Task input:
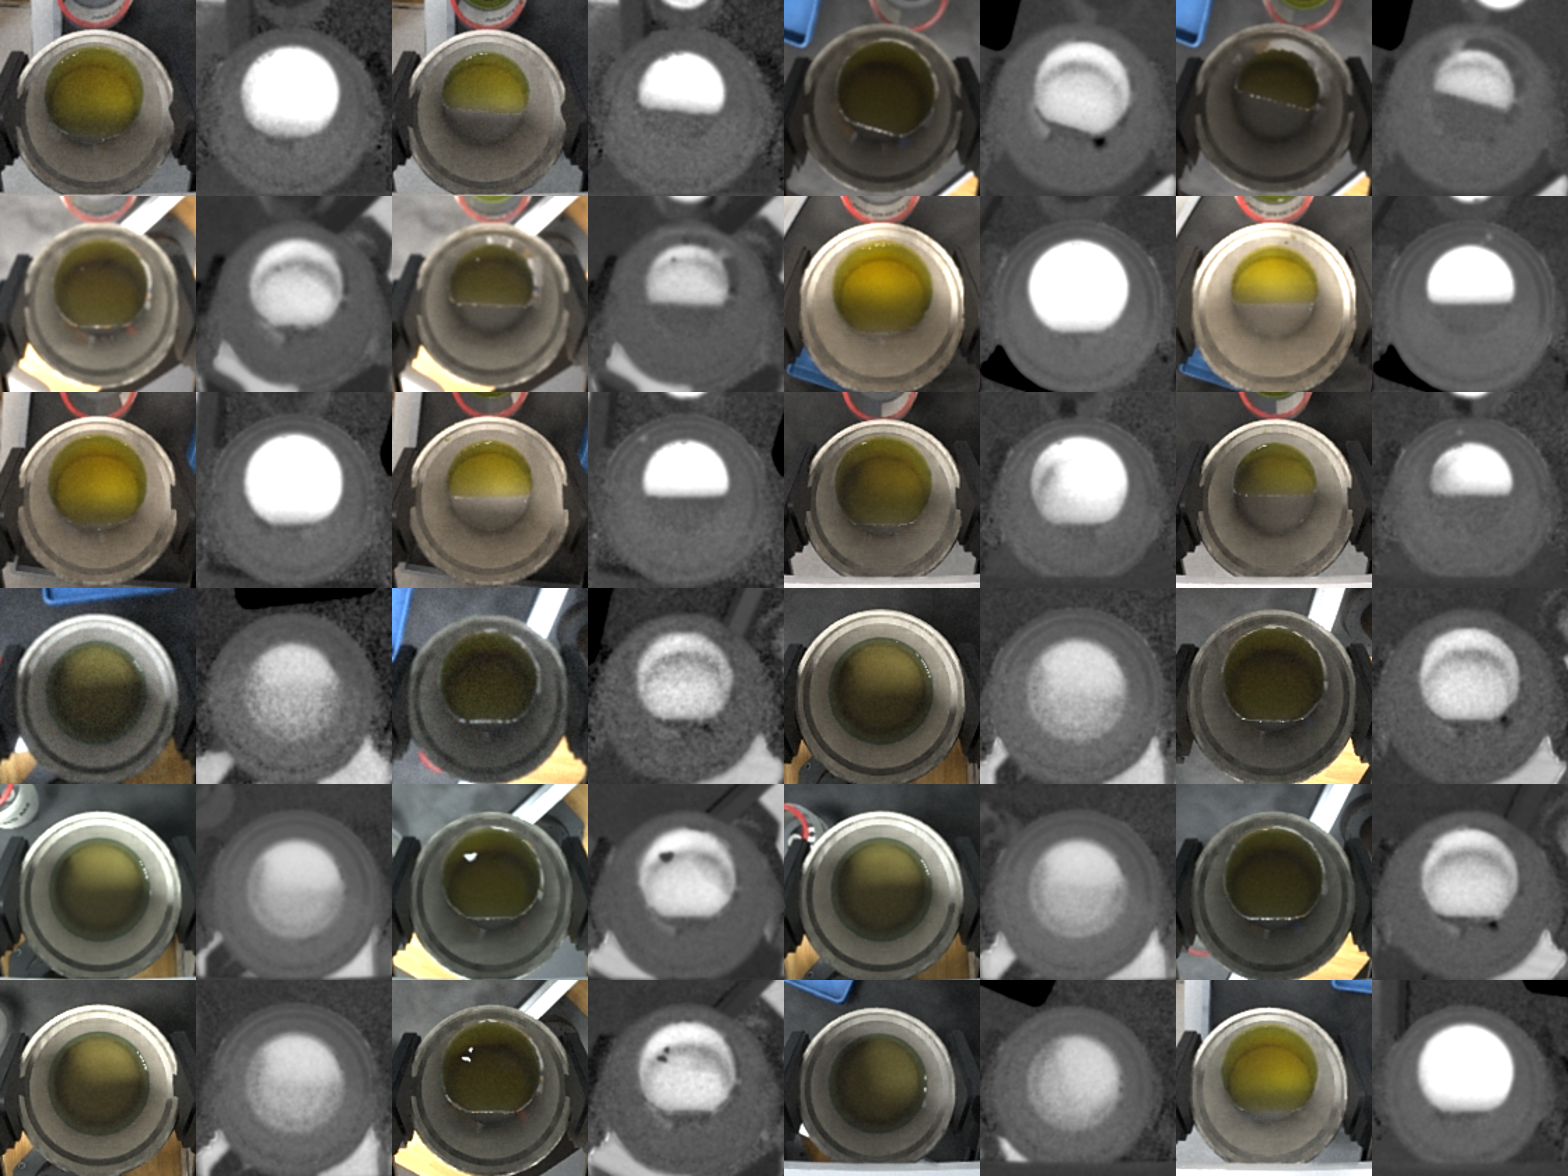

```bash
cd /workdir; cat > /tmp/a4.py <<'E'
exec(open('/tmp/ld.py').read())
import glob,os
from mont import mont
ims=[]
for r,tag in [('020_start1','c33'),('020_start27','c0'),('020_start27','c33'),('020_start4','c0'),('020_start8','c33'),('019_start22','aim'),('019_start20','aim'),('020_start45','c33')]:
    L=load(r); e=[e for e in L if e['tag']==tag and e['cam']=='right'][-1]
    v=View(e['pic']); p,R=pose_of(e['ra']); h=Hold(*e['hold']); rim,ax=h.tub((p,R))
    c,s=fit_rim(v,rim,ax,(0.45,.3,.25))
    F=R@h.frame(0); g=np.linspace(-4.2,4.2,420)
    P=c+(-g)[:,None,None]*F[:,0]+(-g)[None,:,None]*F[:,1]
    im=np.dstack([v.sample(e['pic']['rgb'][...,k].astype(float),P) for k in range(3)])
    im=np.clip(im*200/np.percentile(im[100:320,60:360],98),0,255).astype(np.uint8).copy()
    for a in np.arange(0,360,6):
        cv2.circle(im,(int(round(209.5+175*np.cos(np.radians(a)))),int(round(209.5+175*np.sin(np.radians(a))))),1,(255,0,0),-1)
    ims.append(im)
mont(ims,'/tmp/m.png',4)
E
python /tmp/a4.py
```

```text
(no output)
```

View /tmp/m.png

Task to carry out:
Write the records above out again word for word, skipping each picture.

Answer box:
```bash
cd /workdir; cat > /tmp/a4.py <<'E'
exec(open('/tmp/ld.py').read())
import glob,os
from mont import mont
ims=[]
for r,tag in [('020_start1','c33'),('020_start27','c0'),('020_start27','c33'),('020_start4','c0'),('020_start8','c33'),('019_start22','aim'),('019_start20','aim'),('020_start45','c33')]:
    L=load(r); e=[e for e in L if e['tag']==tag and e['cam']=='right'][-1]
    v=View(e['pic']); p,R=pose_of(e['ra']); h=Hold(*e['hold']); rim,ax=h.tub((p,R))
    c,s=fit_rim(v,rim,ax,(0.45,.3,.25))
    F=R@h.frame(0); g=np.linspace(-4.2,4.2,420)
    P=c+(-g)[:,None,None]*F[:,0]+(-g)[None,:,None]*F[:,1]
    im=np.dstack([v.sample(e['pic']['rgb'][...,k].astype(float),P) for k in range(3)])
    im=np.clip(im*200/np.percentile(im[100:320,60:360],98),0,255).astype(np.uint8).copy()
    for a in np.arange(0,360,6):
        cv2.circle(im,(int(round(209.5+175*np.cos(np.radians(a)))),int(round(209.5+175*np.sin(np.radians(a))))),1,(255,0,0),-1)
    ims.append(im)
mont(ims,'/tmp/m.png',4)
E
python /tmp/a4.py
```

```text
(no output)
```

View /tmp/m.png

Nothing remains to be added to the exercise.